To examine an ancient text requires an understanding of the ancient imagination. The Oresteia is set in a primitive world where people believed that every animal, tree, stone, river, mountain, star, cloud and clap of thunder was inspired by a spirit controlled by the gods. Heaven signalled its wishes through dreams, oracles or chance events which were interpreted by prophets. What we understand by ‘faith’, i.e. a volitional fealty to a particular religious code, didn’t exist. There was no free will either. Mortals chose between one divine instruction or another. The genius of Aeschylus was to commit his characters to a cycle of moral conflicts where every act of obedience was also an act of betrayal. Agamemnon must avenge Helen’s rape by attacking Troy but to gain a fair wind he must sacrifice his daughter, Iphigenia. Clytemnestra must avenge Iphigenia by committing the sin of murdering Agamemnon. Their son, Orestes, must avenge Agamemnon by killing Clytemnestra. That’s the plot. It opens with two eagles tearing apart a pregnant hare, whose womb spills its bloody contents into the earth.
This weird and disturbing universe is best approached through unexpected, offbeat effects. Adele Thomas’s production for the Globe opens with the black-clad chorus explaining the storyline using spare and restricted movements. Clytemnestra appears wearing a white robe swarming with freakish black diagonals. Agamemnon enters, a conquering king, rooted to his chariot like a captive. She welcomes him with lying expressions of fidelity. He suspects that she’s lying. She suspects that he suspects that she’s lying and the dialogue is fraught with ironies and covert tensions. Agamemnon steps on to a ceremonial sheet dripping with blood and exits to his bath where he’s netted and slaughtered. Clytemnestra reappears with his butchered body on an altar. Her face, arms and robe are drenched in blood. This is the opening gesture of European drama and it’s dominated by a woman of almost limitless complexity. She’s a killer queen, a bereaved mother, an adulteress and a traitor. Yet she’s also the instrument of moral justice and ultimately its victim as well. By avenging her daughter she lays her son under a sacred duty to murder her. This slow, eerily paced production brilliantly evokes the sheer strangeness and horror of the play. Rory Mullarkey’s translation follows the Aeschylean original faithfully and his lyrics make some attempt to evoke the percussive muscularity of the choruses. The discipline of the production is spoiled a little by Trevor Fox’s Aegisthus, who comes on as a drunken Geordie in an ill-fitting suit, a bit like a bladdered wedding guest. But when he describes the feud between his family and Agamemnon’s, his speeches reach an even higher pitch of tragic solemnity.
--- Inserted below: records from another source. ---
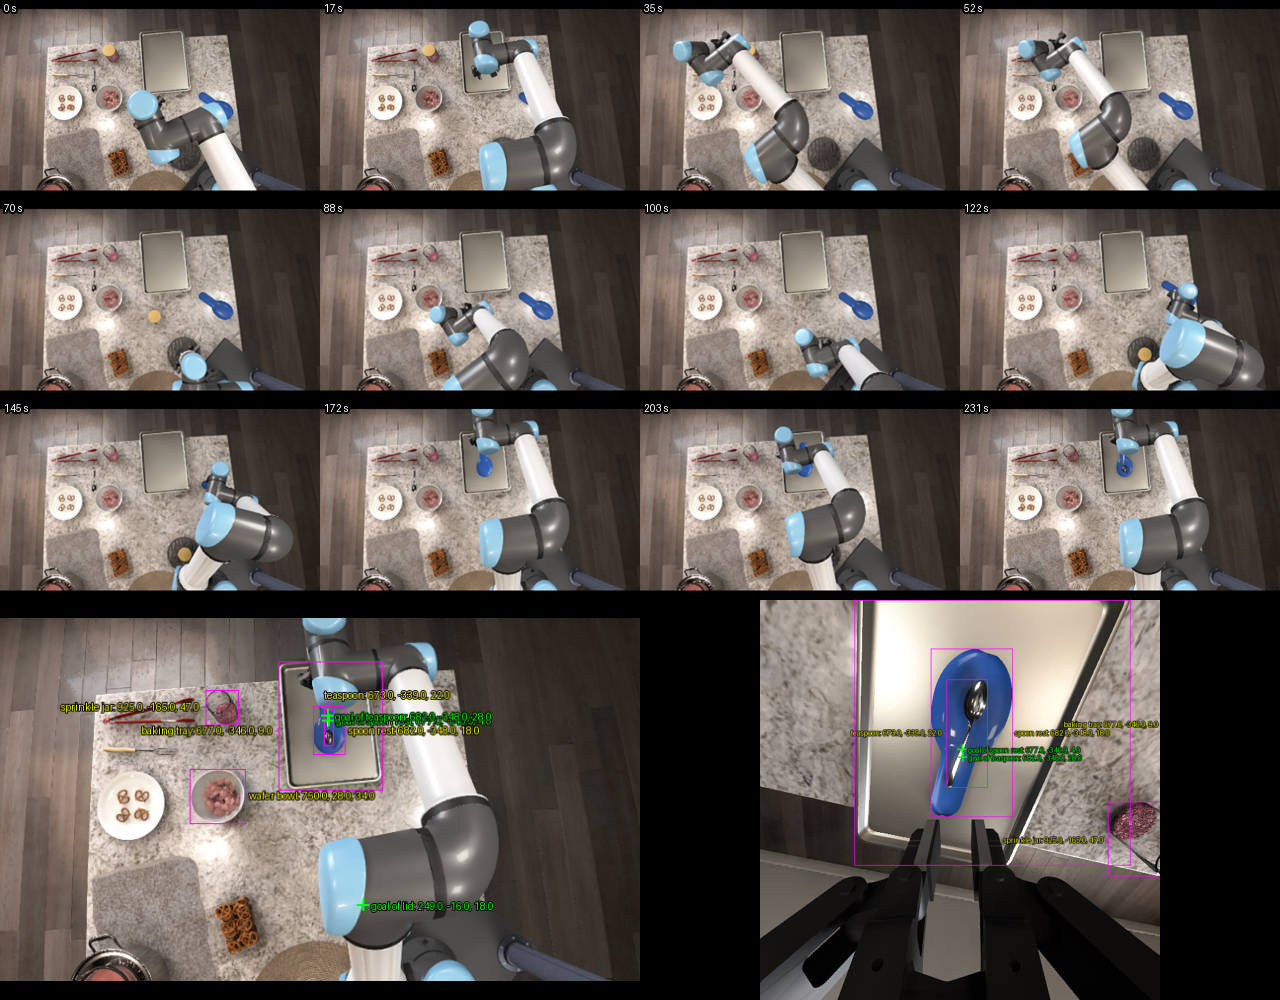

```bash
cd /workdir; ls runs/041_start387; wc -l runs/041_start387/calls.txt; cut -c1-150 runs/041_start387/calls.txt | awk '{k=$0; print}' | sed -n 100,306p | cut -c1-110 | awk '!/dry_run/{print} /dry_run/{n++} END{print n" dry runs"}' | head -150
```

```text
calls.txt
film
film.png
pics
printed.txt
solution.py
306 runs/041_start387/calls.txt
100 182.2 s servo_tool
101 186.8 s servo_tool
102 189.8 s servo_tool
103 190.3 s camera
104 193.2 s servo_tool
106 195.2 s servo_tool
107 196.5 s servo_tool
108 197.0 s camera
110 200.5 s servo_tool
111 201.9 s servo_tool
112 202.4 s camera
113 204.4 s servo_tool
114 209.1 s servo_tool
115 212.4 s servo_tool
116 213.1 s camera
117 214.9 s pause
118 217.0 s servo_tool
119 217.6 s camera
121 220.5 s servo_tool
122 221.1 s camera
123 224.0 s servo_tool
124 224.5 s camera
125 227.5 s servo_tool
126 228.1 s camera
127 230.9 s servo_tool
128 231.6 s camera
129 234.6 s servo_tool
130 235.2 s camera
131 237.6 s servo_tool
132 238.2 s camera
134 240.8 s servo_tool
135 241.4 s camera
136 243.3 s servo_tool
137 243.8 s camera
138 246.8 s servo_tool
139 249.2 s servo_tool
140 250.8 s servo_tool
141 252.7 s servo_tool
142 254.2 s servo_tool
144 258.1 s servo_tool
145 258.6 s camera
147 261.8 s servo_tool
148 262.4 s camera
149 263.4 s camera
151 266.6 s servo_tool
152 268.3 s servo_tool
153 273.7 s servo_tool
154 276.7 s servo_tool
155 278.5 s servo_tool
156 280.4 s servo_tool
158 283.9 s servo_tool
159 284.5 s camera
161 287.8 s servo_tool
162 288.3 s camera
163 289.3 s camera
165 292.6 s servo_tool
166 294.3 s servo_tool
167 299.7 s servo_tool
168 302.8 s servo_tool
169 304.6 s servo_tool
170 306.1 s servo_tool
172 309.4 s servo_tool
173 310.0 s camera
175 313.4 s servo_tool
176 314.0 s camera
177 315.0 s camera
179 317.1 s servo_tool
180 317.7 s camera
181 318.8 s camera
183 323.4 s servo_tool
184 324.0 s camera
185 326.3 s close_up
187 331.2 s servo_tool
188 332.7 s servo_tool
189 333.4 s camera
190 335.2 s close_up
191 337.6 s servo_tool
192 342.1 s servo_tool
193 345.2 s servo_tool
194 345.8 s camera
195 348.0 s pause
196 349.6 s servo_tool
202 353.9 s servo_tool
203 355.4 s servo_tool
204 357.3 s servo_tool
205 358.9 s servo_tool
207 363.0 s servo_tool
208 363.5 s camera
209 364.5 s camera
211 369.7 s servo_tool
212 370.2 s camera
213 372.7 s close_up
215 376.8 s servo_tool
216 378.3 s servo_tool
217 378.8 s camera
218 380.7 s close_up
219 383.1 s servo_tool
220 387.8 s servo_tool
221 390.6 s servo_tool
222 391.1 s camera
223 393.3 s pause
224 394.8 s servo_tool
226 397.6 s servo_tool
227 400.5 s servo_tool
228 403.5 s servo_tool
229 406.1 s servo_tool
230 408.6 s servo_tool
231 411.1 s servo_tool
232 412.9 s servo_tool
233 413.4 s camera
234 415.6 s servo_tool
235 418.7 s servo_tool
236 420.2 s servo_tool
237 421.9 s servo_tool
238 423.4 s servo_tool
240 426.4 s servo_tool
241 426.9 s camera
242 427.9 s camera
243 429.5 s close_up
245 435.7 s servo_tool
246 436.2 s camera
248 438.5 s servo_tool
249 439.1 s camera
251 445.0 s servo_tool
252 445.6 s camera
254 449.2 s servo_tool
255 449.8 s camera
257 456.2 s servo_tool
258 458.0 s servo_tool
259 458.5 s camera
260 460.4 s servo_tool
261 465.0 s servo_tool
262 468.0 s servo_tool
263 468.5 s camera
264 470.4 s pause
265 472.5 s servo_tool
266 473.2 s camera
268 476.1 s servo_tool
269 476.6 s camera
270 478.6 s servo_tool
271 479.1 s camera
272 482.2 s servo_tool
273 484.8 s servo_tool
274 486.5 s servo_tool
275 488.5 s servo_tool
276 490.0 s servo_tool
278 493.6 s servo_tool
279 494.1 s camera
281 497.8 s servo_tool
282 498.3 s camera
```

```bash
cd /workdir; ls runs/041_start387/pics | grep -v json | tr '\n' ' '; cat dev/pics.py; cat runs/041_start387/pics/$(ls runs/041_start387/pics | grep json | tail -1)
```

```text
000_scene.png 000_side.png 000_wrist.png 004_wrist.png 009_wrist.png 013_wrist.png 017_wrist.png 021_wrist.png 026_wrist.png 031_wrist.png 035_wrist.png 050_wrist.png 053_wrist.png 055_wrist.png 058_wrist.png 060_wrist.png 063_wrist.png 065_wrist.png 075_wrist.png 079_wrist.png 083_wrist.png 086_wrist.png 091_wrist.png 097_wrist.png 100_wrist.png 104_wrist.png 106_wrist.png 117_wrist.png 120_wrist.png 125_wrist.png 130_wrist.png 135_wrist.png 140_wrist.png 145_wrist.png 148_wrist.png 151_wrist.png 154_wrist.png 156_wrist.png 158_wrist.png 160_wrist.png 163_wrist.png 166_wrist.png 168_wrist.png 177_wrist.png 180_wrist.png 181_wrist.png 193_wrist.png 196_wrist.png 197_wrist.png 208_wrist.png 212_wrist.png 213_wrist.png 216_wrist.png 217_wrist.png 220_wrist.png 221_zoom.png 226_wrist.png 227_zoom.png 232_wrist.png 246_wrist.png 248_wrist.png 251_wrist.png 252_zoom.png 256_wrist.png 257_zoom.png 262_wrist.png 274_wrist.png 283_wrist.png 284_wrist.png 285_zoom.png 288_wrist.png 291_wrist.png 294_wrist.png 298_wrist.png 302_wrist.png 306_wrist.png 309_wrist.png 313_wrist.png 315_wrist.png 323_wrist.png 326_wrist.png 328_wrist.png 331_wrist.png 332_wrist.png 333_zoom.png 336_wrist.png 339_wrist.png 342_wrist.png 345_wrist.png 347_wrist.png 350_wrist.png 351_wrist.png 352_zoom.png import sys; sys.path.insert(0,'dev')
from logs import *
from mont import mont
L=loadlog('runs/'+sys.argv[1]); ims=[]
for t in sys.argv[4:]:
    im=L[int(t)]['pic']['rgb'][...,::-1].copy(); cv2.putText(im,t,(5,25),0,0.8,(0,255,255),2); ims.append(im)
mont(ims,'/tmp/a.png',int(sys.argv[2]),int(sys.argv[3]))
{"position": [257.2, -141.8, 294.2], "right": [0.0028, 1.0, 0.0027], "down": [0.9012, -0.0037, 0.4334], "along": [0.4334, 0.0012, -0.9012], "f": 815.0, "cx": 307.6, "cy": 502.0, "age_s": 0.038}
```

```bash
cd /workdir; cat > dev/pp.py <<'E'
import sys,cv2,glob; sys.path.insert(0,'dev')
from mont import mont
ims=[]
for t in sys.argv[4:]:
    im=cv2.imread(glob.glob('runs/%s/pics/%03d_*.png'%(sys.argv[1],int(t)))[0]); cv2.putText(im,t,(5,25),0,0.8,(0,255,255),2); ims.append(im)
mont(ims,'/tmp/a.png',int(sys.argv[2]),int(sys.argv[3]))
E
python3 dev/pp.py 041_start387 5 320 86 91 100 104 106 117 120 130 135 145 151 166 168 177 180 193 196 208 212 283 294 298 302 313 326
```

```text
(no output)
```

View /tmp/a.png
I haven’t seen anything quite as sickening or as stately as this version of these plays. The director proves that to do Aeschylus justice you just need to do Aeschylus. Keep out of his way and let him speak.
Robert Icke’s Oresteia, set in modern Britain, takes us as far from the original as possible. The plot seems like utter tripe in an age when political leaders are weaponised diplomats waging wars at the touch of a button. The idea that a prime minister would murder his daughter as part of his military strategy is inconceivable. So our faith in the play expires at the outset. The scene in which Iphigenia is lethally drugged by her father is creepily revolting and curiously tedious as well. Agamemnon cries a bit when she dies. Then he shouts a bit. Later, when he returns from Troy, he’s greeted by Clytemnestra who wears Boden casuals and a slightly prickly smile. She looks like a yummy mummy who’s just burned the home-made fudge. There’s no menace, no double talk, no sense of impending doom.
The staging is flashy and often stylish but it adds no weight to the drama. And the text has been massacred. Icke’s translation is both orotund and banal. Great chunks of new material have been inserted while the role of Aegisthus has dwindled to a few syllables which, confusingly, are spoken by Agamemnon. To convey extreme passion the actors have been told to crank up the volume. They all scream like overladen jumbos. But basic directorial wisdom states that players should always hold something in reserve. To expose every last scrap of emotion is to admit that there’s nothing left to see. And the audience tunes out. Then it walks out. That didn’t happen during this 215-minute ordeal mainly because the closing court scene was rattled off at breakneck speed. I have a hunch that the producers fancy this as a TV series. It may well bore millions in that form. But as theatre it’s a relentless slab of bombast. And to call it Aeschylus is to invite the attention of trading standards officers.